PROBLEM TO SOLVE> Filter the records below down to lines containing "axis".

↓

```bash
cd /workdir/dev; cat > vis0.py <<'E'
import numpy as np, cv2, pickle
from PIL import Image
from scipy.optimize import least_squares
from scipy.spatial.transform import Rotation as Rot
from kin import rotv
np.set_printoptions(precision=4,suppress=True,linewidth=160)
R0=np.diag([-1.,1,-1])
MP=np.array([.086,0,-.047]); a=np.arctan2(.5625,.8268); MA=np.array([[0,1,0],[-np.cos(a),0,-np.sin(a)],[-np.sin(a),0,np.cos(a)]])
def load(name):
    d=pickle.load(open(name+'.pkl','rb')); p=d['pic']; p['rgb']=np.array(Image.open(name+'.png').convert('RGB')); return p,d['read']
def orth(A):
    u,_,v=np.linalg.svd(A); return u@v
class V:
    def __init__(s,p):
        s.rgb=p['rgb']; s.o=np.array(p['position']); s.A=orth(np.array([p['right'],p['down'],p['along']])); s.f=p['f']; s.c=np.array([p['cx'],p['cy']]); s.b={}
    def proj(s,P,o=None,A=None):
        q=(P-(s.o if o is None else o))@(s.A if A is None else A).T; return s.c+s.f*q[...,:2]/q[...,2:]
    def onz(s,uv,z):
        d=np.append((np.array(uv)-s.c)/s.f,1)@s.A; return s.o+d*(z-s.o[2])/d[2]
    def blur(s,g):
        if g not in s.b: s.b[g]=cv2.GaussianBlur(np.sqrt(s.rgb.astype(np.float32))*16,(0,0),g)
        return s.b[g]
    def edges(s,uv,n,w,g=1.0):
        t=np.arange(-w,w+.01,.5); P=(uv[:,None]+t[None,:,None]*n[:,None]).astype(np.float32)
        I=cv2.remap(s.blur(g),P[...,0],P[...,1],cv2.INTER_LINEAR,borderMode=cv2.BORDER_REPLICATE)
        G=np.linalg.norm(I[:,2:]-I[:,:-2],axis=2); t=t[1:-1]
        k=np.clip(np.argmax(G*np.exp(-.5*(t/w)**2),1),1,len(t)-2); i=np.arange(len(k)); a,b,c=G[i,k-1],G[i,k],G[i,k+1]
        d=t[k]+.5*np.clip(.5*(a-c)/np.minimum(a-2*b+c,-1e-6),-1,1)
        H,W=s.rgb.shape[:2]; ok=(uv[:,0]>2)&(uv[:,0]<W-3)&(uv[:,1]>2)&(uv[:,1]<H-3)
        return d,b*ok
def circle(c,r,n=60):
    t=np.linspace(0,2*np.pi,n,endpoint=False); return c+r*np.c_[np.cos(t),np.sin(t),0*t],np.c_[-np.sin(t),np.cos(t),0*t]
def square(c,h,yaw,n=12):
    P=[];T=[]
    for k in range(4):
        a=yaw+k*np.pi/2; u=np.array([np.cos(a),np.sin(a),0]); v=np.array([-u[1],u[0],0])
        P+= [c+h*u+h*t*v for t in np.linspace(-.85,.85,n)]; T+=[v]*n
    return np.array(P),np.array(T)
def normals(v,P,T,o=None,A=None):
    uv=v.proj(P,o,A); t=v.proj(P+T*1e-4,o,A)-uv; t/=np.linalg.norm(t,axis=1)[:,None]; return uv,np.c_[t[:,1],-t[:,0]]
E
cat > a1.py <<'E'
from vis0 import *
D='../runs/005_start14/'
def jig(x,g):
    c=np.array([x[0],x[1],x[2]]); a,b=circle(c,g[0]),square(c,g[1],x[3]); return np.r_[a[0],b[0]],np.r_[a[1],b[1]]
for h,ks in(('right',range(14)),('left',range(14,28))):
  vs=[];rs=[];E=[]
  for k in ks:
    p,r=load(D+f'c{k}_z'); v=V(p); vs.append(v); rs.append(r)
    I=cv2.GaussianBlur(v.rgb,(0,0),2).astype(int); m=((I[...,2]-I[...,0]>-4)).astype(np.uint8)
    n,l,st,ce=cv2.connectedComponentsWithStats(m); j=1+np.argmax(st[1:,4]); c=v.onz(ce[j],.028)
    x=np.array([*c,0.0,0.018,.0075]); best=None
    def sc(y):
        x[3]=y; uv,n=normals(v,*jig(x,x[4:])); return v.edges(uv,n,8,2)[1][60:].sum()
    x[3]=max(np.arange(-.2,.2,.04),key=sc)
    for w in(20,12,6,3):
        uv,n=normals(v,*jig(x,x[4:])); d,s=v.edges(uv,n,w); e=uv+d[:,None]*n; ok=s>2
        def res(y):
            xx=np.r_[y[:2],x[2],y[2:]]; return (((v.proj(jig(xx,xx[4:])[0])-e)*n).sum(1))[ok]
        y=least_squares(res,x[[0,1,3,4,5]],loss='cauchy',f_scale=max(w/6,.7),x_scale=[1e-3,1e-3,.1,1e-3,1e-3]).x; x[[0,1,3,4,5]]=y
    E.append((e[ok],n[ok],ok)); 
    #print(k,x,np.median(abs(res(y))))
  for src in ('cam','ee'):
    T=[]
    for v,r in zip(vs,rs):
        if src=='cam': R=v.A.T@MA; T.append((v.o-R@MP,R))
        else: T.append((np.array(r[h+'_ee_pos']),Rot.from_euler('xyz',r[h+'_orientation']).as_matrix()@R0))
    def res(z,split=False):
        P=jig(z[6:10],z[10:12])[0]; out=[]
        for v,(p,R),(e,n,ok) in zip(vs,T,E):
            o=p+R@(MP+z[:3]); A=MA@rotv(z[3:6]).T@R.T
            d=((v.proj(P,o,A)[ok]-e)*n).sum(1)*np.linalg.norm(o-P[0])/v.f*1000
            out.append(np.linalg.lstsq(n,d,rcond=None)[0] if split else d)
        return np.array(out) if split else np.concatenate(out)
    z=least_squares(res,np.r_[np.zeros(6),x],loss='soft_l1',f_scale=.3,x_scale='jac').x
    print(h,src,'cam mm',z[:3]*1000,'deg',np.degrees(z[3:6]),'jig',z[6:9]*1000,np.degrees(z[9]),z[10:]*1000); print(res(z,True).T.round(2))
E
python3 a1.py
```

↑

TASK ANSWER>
        G=np.linalg.norm(I[:,2:]-I[:,:-2],axis=2); t=t[1:-1]
    uv=v.proj(P,o,A); t=v.proj(P+T*1e-4,o,A)-uv; t/=np.linalg.norm(t,axis=1)[:,None]; return uv,np.c_[t[:,1],-t[:,0]]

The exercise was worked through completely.